И Максим в пылу откровенности поведал другу свою одиссею.

Они гуляли вдоль февральского залива.

В воскресенье Максим приехал к тестю и теще, надеясь узнать, что с Настей. Теща открыла ему дверь. Он поздоровавшись, вошел, разделся и прошел в переднюю. Спросил:

– Что, Арсений Борисович, послеобеденный сон?

Тот лежал на тахте в рваном синем свитере, накрытый одеялом.

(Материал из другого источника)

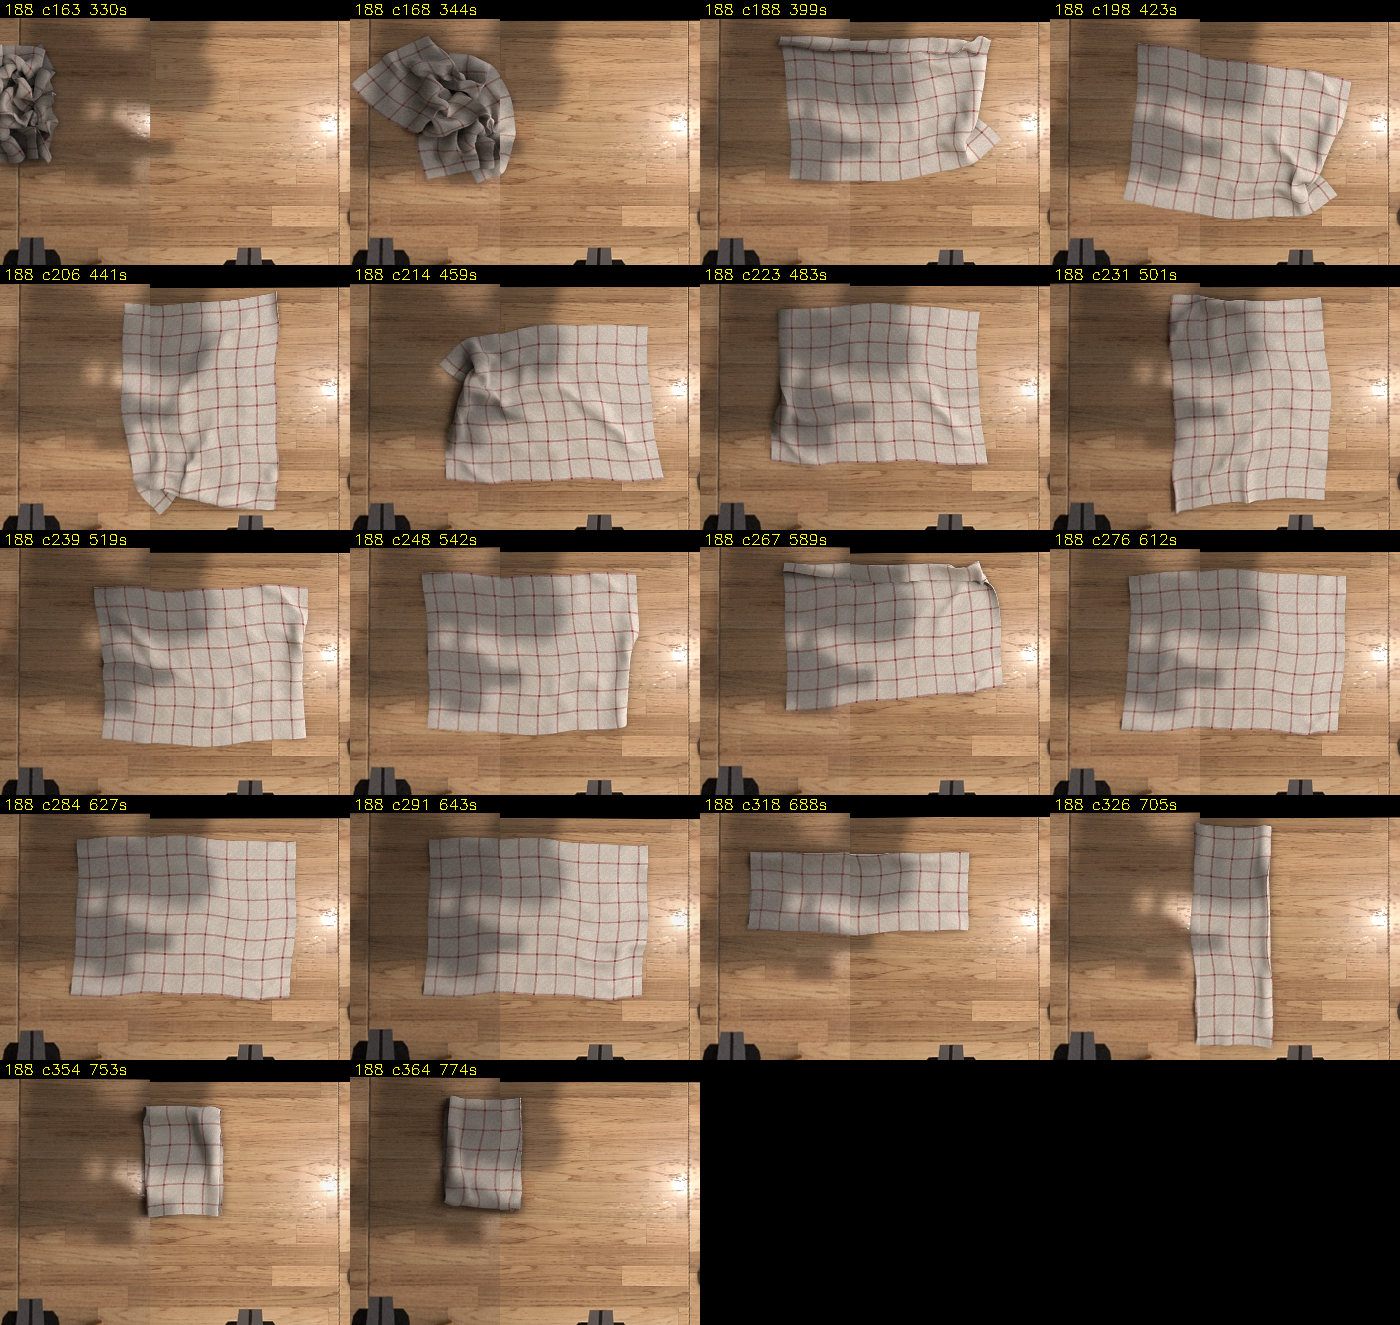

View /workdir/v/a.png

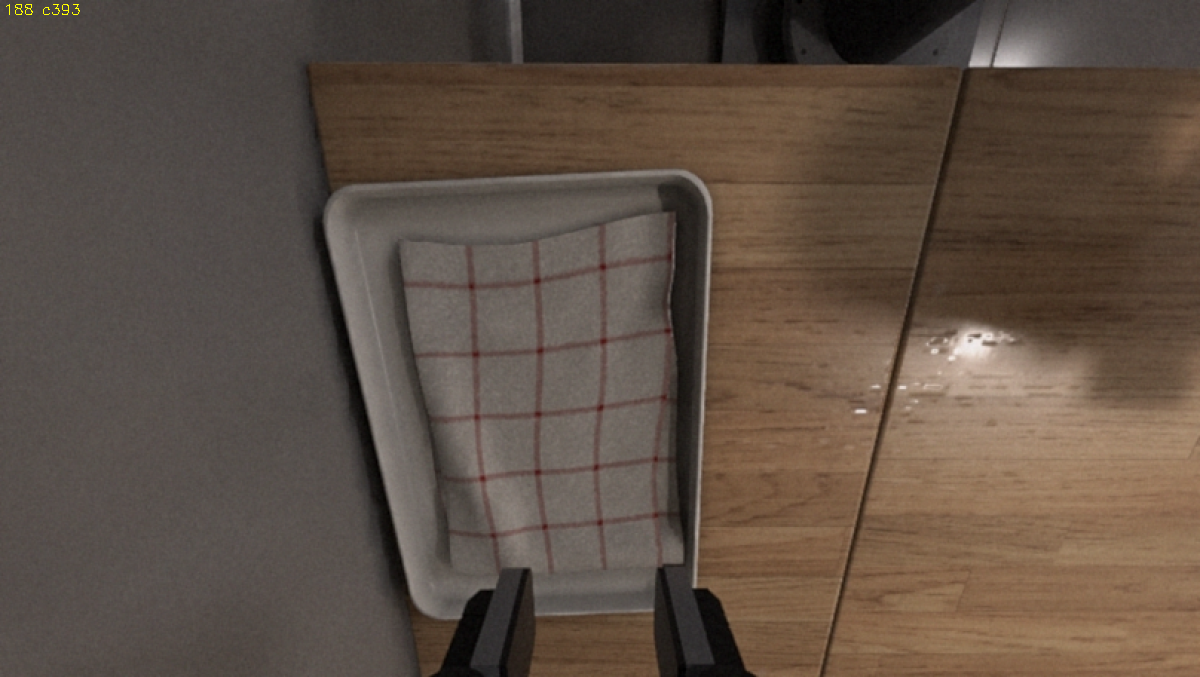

– Ой, у вас очень холодно. Отчего же не топят еще? – Максим, протянув руку, дотронулся до батареи. – Нет – топят. Что же, тогда надо окна, то есть рамы заклеить. А у меня (он так сказал теперь и еще подумал об этом), у меня все-таки тепло в комнате: я вынужден открывать окно на ночь, помимо того, что всегда открыта форточка.

– Ну, у Вас капитальнейший дом еще царских времен: тепло в нем держалось всегда. – И тесть пошевелился.

– Я – с Невского. Решил выяснить, как там у Насти. Она перестала мне звонить, – как продекламировал Максим, присев на стул. Он чувствовал себя как-то скованно, не бывая здесь уже столько времени. Да и дело было слишком важным, особенным, деликатным.

– Ох, не знаю. – Вера Матвеевна вдруг откровенно пустилась в слезы. – Она, там, на Охте, ревет.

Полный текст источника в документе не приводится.